No, Python isn't the best choice for this type of raw hardware access to the video card. I would recommend writing C in DOS. Well, actually, I don't recommend it. It's a horrible thing to do. But, it's how I learned to do it, and it's probably about as friendly as you are going to get for accessing hardware directly without any intermediate.
I say DOS rather than Linux or NT because neither of those will give you direct access to the video hardware without writing a driver. That means having to learn the whole driver API, and you need to invoke a lot of "magic," that won't be very obvious because writing a video driver in Windows NT is fairly complicated.
I say C rather than Python because it gives you real pointers, and the ability to do stupid things with them. Under DOS, you can write to arbitrary physical memory addresses in C, which seems to be what you want. Trying to get Python working at all under an OS terrible enough to allow you direct hardware access would be a frustration in itself, even if you only wanted to do simple stuff that Python is good at.
And, as others have said, don't expect to use anything that you learn with this project in the real world.
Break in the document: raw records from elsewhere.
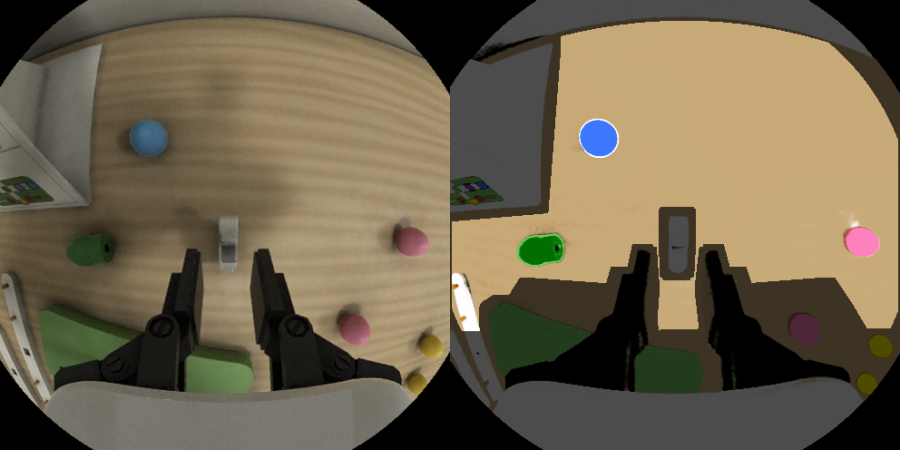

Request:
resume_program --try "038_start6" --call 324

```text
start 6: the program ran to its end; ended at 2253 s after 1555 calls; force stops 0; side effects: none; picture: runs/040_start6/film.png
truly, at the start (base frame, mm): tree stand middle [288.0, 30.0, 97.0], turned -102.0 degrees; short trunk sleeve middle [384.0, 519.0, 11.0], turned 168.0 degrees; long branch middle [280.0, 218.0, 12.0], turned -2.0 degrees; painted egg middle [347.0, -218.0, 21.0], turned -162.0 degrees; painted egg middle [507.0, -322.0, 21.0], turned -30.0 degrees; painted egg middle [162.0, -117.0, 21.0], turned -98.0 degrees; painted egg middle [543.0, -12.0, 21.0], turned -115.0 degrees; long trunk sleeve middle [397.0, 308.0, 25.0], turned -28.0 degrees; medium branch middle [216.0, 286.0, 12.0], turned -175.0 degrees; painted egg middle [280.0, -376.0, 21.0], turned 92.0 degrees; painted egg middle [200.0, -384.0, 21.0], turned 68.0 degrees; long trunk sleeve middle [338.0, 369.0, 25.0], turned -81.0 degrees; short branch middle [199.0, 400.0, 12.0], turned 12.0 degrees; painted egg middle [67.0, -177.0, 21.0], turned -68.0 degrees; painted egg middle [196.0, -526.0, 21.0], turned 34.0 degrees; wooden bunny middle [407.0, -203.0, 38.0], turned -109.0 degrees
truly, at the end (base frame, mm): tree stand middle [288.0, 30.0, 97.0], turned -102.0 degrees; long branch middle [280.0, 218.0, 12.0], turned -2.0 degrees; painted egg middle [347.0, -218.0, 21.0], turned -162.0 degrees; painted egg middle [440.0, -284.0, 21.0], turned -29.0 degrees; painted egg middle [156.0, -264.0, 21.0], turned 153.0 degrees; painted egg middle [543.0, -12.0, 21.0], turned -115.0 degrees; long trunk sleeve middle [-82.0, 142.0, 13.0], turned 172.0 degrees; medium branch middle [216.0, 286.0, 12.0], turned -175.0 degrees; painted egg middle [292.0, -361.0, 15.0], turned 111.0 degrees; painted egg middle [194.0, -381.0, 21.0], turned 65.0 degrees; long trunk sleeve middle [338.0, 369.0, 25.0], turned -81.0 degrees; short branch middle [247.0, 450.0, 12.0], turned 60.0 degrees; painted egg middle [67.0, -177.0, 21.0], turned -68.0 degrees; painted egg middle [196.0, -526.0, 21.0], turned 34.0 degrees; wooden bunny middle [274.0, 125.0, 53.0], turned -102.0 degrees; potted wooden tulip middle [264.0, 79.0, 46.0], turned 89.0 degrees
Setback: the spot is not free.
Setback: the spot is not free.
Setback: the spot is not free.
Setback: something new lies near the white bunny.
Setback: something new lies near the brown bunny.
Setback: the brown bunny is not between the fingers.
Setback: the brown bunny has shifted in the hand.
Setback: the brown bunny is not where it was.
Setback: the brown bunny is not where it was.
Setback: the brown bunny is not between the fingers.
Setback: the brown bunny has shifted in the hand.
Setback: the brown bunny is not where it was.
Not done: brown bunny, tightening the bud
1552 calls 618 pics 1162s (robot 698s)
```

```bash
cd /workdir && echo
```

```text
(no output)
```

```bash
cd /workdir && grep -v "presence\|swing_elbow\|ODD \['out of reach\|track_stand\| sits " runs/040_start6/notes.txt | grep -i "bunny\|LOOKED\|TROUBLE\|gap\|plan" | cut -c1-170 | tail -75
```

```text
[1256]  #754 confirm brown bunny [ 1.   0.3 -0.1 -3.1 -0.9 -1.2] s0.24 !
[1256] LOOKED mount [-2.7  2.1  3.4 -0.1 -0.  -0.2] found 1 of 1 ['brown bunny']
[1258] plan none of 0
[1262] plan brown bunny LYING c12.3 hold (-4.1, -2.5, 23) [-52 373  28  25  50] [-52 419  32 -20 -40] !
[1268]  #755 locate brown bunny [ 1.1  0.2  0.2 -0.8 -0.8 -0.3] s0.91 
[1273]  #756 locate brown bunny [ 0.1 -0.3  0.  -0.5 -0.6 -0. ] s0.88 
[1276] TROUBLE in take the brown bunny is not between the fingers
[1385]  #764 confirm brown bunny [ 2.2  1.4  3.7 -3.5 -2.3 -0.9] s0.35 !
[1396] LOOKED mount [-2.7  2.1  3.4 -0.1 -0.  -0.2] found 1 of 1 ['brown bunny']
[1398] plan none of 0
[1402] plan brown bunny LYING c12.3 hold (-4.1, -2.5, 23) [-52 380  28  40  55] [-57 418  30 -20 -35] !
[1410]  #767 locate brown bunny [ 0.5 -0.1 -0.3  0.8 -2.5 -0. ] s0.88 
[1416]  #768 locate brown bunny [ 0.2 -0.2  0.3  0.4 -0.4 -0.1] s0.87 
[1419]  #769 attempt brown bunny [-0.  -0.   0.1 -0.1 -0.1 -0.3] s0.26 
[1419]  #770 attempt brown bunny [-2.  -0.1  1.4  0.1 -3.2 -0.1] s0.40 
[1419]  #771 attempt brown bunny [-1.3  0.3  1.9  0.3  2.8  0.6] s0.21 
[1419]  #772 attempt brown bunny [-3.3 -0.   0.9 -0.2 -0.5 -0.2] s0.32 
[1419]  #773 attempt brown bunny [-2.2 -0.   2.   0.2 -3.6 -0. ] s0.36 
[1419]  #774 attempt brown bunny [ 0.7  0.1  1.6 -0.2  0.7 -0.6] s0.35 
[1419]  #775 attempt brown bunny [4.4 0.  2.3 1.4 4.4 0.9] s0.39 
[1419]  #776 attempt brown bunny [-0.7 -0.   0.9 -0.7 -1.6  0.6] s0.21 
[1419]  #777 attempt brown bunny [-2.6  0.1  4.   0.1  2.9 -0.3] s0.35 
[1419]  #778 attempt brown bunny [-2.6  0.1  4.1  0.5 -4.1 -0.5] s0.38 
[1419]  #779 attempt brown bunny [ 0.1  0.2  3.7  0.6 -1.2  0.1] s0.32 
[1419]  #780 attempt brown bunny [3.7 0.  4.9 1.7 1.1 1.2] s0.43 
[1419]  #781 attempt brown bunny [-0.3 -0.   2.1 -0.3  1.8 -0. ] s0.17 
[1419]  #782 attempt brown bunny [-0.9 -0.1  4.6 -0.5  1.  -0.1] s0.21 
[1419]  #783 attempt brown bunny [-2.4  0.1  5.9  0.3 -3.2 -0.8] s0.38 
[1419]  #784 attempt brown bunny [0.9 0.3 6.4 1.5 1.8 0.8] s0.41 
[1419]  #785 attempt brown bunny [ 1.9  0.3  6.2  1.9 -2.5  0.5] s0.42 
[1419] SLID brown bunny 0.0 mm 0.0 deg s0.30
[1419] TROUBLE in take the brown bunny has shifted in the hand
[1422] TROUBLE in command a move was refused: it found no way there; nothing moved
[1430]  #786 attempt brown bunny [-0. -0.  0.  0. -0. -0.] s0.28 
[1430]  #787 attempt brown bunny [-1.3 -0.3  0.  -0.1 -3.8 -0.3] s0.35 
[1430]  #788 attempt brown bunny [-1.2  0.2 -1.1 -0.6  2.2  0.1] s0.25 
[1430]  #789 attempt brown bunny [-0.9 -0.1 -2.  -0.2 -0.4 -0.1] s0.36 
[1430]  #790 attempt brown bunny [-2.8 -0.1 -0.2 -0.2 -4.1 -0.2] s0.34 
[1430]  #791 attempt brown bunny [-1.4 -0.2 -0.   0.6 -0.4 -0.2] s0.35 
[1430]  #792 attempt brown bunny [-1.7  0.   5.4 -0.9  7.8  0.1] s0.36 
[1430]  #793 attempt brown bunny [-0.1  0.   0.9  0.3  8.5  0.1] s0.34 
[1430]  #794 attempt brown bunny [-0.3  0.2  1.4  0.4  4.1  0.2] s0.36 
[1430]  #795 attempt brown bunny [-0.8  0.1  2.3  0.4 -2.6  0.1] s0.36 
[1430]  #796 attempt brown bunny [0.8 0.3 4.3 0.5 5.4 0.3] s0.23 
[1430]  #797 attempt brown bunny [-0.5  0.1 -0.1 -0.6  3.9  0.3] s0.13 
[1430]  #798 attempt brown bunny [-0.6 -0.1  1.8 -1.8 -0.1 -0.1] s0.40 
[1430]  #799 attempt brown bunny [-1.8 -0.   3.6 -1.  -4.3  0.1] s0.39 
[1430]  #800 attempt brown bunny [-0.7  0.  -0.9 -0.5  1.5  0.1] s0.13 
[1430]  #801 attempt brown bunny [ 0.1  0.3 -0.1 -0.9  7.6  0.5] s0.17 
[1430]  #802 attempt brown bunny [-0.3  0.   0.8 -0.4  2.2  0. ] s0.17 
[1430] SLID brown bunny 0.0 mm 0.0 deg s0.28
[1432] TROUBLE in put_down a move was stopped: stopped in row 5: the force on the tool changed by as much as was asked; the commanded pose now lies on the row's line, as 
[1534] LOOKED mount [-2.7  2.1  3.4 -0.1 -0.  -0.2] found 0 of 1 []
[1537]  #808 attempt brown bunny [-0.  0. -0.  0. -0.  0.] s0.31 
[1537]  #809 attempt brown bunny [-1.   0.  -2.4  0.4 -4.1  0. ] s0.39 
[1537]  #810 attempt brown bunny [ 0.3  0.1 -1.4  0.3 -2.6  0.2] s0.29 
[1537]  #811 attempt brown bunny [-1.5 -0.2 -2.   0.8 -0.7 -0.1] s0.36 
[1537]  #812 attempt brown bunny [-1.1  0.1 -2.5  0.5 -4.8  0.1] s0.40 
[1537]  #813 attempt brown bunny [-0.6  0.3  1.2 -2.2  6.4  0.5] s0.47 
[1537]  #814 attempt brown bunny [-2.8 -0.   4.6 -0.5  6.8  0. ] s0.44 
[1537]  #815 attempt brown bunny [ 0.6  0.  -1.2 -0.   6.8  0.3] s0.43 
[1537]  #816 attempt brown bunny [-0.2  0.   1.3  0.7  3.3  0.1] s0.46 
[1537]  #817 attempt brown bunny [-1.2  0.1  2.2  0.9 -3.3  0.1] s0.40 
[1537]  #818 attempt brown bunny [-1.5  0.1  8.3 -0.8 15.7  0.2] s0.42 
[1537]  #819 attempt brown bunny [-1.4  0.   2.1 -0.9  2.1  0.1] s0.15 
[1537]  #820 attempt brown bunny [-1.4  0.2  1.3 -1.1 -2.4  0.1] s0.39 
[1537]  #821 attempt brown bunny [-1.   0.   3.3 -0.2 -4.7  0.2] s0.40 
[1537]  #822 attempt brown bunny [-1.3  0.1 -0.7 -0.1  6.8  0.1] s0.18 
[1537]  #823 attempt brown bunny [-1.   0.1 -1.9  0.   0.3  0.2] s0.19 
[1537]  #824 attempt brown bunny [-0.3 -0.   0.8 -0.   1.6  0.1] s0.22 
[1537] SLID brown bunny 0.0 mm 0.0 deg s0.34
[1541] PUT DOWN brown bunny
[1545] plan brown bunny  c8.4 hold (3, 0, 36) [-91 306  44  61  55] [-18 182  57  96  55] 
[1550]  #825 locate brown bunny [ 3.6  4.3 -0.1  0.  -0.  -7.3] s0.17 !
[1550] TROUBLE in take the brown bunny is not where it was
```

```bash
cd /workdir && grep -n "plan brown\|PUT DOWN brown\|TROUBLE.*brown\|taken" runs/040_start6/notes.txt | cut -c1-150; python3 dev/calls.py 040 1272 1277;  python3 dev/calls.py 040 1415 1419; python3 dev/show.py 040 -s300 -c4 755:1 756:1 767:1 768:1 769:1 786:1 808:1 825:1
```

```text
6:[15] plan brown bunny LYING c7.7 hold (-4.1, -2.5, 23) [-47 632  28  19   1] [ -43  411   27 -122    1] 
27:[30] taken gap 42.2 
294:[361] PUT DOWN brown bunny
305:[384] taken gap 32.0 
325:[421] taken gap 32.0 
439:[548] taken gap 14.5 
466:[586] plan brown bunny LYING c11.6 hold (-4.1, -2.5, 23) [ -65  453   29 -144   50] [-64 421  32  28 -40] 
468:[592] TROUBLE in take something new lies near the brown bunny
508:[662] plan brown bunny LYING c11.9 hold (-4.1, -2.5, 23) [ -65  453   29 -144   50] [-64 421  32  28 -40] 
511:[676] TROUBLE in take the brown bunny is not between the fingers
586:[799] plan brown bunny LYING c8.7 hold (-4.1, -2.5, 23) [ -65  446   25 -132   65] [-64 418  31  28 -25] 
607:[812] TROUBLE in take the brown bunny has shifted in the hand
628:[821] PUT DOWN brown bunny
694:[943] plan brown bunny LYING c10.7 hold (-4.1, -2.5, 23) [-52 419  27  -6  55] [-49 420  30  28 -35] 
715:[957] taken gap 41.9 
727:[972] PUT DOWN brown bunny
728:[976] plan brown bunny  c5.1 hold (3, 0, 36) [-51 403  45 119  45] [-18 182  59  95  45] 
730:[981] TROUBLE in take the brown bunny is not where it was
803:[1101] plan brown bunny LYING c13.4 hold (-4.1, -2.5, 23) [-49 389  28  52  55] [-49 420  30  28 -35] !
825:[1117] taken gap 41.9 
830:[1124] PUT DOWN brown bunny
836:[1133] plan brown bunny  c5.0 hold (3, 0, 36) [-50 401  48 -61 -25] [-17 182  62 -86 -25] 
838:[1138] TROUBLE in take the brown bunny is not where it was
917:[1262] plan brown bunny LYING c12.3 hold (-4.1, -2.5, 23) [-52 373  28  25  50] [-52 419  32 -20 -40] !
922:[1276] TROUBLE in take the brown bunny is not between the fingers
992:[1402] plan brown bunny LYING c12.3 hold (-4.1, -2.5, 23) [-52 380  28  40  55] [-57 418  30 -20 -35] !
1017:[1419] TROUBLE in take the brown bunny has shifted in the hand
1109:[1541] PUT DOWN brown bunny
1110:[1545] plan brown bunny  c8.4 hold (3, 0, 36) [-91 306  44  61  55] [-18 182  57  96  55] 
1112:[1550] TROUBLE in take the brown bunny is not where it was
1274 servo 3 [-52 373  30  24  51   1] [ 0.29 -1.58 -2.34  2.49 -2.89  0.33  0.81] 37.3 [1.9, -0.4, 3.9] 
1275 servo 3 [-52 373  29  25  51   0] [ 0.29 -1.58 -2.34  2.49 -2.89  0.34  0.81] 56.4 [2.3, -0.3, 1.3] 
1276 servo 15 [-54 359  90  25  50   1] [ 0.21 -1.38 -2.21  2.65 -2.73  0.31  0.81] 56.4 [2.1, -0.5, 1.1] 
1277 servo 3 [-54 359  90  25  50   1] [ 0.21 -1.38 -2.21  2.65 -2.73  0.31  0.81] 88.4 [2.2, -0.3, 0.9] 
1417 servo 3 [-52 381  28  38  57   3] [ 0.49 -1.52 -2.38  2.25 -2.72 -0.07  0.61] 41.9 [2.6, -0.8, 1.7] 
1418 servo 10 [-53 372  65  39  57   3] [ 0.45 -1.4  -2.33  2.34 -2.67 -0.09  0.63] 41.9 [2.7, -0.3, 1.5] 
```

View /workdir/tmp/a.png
It may be interesting, but if you tried to write a real application in this way, you'd promptly be shot by whoever would have to maintain your code.
This seems a great self-learning path and I would add my two-cents worth and suggest you consider looking at the GObject, Cairo and Pygame modules some time.
The Python GObject module may be at a higher level than your current interest, but it enables pixel level drawing with Cairo (see the home page) as well as providing a general base for portable GUI apps using Python
Pygame also has pixel level methods as well as access methods to the graphics drivers (at the higher level) - here is a quick code example
This is rather an old thread now, but I stumbled upon it while musing the same question.
I used to program in assembly language. In my day, drawing on screen was simply(?) a matter of poking a value into a memory location. The value turned a pixel on or off and defined its colour.
The term 'poke' comes from Basic by the way, not assembler. In assembler, you had to write a value into a data register then tell the processor where to put the data using another command and specifying an address register, usually in hexadecimal form! And each different processor had its own assembly language. But hec was the code fast!
As hardware progressed, I found that graphics hardware programming became more and more complex. There's much more to it than now simply defining a pixel. The graphics subsystem has its own processor -- or processors -- and it's that that you've got to learn to talk to. The processor doesn't just plonk stuff in memory locations. (I believe that what used to be the fastest supercomputer in the world for a while ran on graphics chips!) 'Plonk' is not a Basic command by the way.
Sorry; I digress. In answer to the original poster's query, I believe that the goal of understanding the graphics-drawing process could have been best achieved by experimenting with a Raspberry Pi. It's Python compatible and hence perfect for the job. Its hardware is well documented and it's cheap and easy to use.